Wednesday, February 3, 2010

The Visitor

He didn’t know why he came – he just felt the pull, every year. Every year, and he just had to come. To see this grave, that he’d seen a hundred times before. To see this grave again.
He’d wanted to, ever since he was a child. The first time they’d passed this cemetery, he’d been twelve years old, and he’d wanted to come in here.
His parents had refused, like parents all over the world, and had promised to take him to a better cemetery some time else. They also brought him ice cream to see if that stopped him crying. But it hadn’t helped – he’d wanted to come back, and that was that. So they’d brought him back, cursing their luck in getting such a weird son.
And he’d come back again, the week after that, secretly, hiding from his parents because he’d known they didn’t want him to come here. He’d come, and stood near this grave, and he’d stared at it – just the way he was staring at it right now – and he’d suspended all thinking.

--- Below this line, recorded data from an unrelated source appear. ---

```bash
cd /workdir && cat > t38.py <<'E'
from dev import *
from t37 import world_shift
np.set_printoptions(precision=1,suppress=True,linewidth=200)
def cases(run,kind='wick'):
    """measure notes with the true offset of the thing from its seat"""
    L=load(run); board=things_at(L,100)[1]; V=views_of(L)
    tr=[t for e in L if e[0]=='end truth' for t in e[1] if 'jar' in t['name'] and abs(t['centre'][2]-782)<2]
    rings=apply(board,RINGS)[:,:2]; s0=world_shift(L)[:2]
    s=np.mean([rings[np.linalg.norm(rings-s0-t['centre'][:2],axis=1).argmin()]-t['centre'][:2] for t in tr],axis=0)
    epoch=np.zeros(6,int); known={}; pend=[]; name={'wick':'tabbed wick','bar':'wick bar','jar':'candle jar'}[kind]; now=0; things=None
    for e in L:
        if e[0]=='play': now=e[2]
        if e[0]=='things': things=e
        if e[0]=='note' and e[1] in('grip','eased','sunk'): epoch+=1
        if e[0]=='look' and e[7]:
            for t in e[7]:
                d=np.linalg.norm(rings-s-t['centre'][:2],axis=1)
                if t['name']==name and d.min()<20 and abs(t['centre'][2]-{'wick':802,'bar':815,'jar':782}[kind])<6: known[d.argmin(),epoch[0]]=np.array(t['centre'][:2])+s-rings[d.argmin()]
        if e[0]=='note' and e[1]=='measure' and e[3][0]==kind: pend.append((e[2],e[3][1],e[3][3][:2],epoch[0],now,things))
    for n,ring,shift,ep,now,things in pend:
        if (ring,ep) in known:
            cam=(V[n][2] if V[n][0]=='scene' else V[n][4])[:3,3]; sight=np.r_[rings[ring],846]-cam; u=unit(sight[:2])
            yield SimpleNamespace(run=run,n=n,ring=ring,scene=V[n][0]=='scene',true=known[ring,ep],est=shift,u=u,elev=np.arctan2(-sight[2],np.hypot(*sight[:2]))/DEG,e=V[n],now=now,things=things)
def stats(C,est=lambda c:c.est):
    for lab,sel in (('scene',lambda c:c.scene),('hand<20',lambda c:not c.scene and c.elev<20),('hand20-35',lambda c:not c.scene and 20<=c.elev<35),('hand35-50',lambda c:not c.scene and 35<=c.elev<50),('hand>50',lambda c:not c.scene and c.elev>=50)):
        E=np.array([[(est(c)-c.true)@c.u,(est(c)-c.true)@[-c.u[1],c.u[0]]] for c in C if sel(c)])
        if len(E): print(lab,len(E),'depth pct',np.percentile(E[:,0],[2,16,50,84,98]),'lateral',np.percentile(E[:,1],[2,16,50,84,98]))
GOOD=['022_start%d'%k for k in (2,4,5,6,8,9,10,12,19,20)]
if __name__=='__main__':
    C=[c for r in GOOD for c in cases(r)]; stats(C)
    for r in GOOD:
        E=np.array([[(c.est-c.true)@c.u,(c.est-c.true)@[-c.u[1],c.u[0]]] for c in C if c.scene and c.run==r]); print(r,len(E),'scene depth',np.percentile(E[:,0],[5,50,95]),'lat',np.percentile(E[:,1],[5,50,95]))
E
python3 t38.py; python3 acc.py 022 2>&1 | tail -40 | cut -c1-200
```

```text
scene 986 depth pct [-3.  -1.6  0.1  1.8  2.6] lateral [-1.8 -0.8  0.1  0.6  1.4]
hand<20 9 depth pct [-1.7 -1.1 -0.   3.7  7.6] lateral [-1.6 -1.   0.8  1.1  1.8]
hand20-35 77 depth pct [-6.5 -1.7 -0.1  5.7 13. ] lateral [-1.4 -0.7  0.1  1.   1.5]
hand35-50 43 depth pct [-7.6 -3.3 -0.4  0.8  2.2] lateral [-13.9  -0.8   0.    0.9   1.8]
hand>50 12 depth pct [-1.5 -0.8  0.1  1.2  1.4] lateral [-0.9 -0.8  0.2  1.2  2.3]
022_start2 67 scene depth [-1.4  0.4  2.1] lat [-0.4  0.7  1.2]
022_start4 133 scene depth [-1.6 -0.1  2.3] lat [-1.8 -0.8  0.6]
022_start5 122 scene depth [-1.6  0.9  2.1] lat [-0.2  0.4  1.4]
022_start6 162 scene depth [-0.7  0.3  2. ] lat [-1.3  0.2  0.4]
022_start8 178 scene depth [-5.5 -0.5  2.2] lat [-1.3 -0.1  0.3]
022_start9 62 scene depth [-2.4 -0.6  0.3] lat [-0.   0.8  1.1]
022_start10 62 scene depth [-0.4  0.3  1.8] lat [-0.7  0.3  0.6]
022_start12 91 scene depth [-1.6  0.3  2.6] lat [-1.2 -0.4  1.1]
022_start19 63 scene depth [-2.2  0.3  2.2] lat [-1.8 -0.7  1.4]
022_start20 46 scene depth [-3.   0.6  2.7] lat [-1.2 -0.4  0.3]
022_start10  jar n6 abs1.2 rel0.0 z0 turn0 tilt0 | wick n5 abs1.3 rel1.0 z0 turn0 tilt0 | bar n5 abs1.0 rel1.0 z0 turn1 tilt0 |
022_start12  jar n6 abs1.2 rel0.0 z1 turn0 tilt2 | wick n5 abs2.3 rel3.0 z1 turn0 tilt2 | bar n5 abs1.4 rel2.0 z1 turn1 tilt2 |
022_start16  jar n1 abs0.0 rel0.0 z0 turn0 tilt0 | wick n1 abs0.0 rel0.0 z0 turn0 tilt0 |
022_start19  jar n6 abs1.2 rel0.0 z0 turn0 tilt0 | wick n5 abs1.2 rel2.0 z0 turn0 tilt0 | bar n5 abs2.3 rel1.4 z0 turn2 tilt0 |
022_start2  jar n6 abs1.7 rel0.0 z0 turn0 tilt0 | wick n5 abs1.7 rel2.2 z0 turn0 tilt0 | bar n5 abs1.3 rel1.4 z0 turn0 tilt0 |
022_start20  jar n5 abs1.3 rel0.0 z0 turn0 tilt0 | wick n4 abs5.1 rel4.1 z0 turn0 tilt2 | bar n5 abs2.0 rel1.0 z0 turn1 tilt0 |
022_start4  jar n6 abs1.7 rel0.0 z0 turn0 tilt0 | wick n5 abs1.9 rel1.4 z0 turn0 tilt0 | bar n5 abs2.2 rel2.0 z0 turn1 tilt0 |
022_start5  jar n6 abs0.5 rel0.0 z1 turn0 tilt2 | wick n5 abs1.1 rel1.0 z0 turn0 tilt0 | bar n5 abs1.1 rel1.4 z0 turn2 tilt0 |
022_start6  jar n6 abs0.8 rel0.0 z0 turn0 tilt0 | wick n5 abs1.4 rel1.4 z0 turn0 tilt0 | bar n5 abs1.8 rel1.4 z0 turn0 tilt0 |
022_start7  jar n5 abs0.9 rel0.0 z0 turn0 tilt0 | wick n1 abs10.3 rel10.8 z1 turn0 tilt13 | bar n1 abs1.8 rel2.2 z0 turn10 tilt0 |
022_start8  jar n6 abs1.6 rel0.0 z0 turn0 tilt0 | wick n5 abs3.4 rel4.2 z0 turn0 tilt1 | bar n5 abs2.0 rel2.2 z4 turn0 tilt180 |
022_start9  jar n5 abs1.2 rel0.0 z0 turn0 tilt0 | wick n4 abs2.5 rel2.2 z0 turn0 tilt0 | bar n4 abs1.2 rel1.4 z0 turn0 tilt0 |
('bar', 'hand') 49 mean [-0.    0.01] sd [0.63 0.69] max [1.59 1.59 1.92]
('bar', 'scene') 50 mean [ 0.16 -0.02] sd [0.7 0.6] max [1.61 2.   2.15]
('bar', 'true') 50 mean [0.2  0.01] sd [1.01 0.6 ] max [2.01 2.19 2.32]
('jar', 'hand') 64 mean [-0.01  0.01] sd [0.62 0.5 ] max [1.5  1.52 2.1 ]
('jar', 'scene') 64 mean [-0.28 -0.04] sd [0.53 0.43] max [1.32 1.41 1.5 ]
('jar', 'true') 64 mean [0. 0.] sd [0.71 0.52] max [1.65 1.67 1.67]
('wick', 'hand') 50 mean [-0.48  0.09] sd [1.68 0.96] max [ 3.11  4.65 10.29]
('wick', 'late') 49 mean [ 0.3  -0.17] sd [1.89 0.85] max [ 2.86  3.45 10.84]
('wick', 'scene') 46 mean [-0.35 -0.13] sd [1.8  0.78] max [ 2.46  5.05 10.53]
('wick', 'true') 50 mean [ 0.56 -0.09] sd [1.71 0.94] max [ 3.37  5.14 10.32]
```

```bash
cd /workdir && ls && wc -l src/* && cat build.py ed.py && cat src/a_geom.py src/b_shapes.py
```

He’d found out, later, that this was the grave of P.B. Shelley, a poet from the past. The name had meant nothing to him.
He’d done a poem of his later in school, and had liked it a lot. So much, in fact, that he’d bought the book and had read every poem this man had ever written. With some poems, bits of - something – had come to him – like he should be remembering something but couldn’t figure out what it was. He’d tried re-reading those poems, again and again, to see if he could actually remember what he felt he should be remembering.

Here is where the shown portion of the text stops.